Airline pricing is a good example of price discrimination. Airlines set different prices for first-class and excursion. Suppose the economics division of a major airline company estimates the demand and marginal revenue functions for first-class and excursion fares from Los Angeles to Beijing as:
First Class
Qa = 2100 - 0.5 Pa
MRa = 4200 - 4 Qa
Excursion
Qb = 8800 - 4 Pb
MRb =2200 - 0.5 Qb
where Q = number of passengers and P = ticket price
a. If the marginal cost of production is $200 per passenger, what fare and what number of passengers will maximize profit?
b. Would the airline make more profit by charging a single price? (If a single price is to be set, the demand equations from each market segment have to be combined)
First, lets re-write the demand equations, to be P=f(Q).
First class:
Pa = 4200 - 2Qa
MRa = 4200 - 4Qa
Excursion:
Pb = 2200 - .25*Qb
MRb = 2200 - .5*Qb
a) set MC = MR in each equation, then solve for Qa and Qb. I get Qa=1000, Qb=4000. Ergo, Pa=2200, Pb=1200.
b) Undoubtedly, the airline will make more profit by charging two prices instead of one. The two prices I calculated are the profit-maximizing prices in each market; so the firm cant do any better than that.
(Do you need to calculate the profit-maximizing price if the firm was forced to charge a single price??. It's a little tricky operation, but very do-able.)
To determine the fare and number of passengers that will maximize profit, we need to find the point where the marginal revenue equals the marginal cost.
a.

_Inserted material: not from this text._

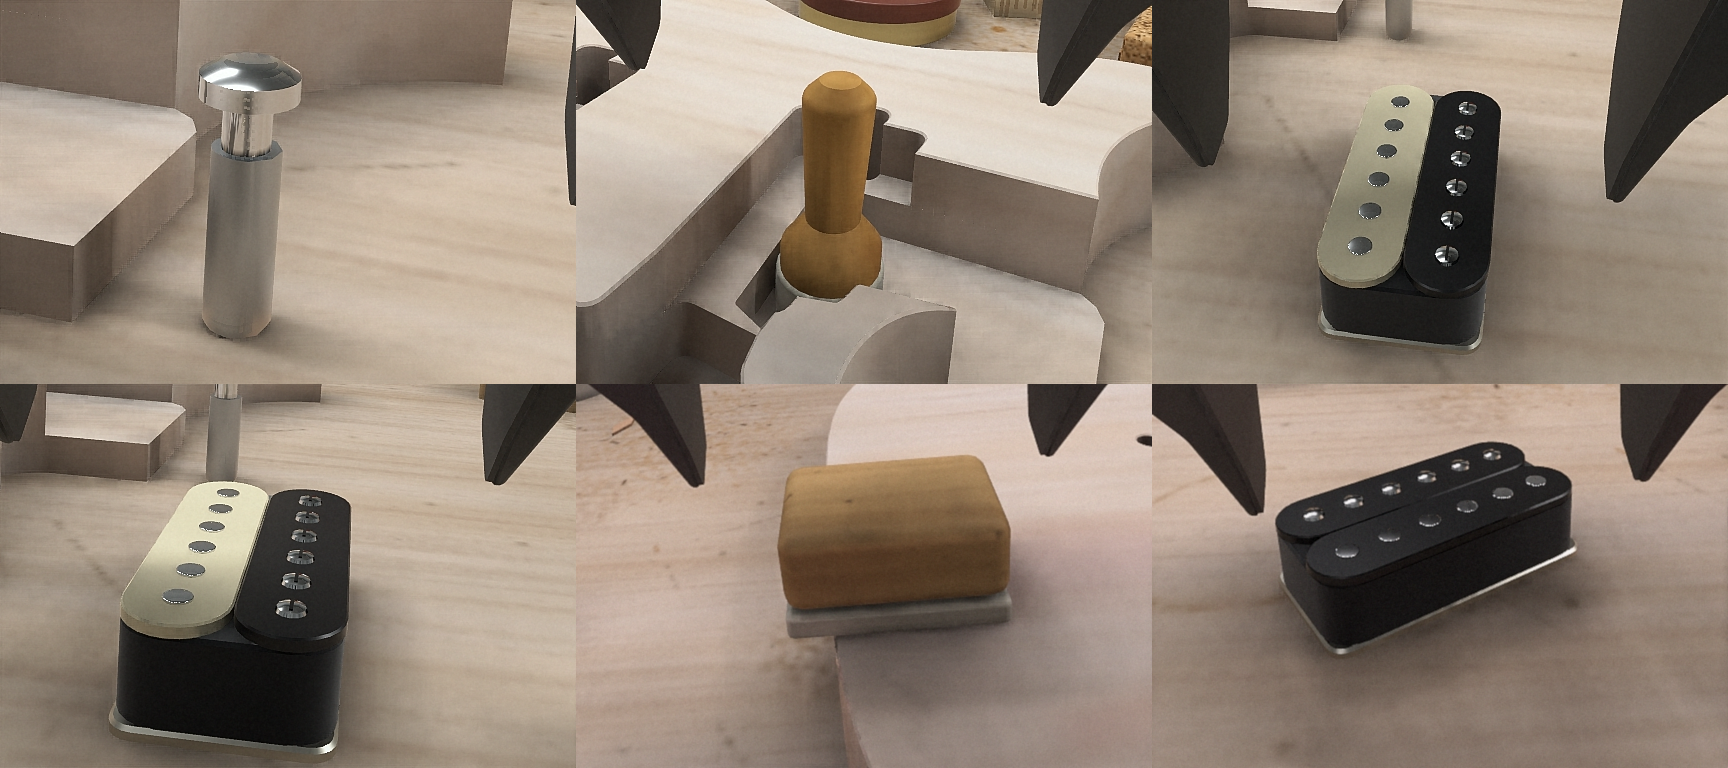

Let's start with the first-class fares. The marginal cost of production is $200 per passenger, so we need to find the point at which the marginal revenue (MRa) equals $200.
MRa = 4200 - 4Qa
Set MRa = 200:
4200 - 4Qa = 200
-4Qa = 200 - 4200
-4Qa = -4000
Qa = -4000 / -4
Qa = 1000
Now that we have the number of passengers for first-class (Qa = 1000), we can substitute it back into the demand equation for first-class to find the fare (Pa) that maximizes profit.
Qa = 2100 - 0.5Pa
1000 = 2100 - 0.5Pa
0.5Pa = 2100 - 1000
0.5Pa = 1100
Pa = 1100 / 0.5
Pa = 2200
So, to maximize profit in the first-class segment, the fare should be $2,200 and there should be 1,000 passengers.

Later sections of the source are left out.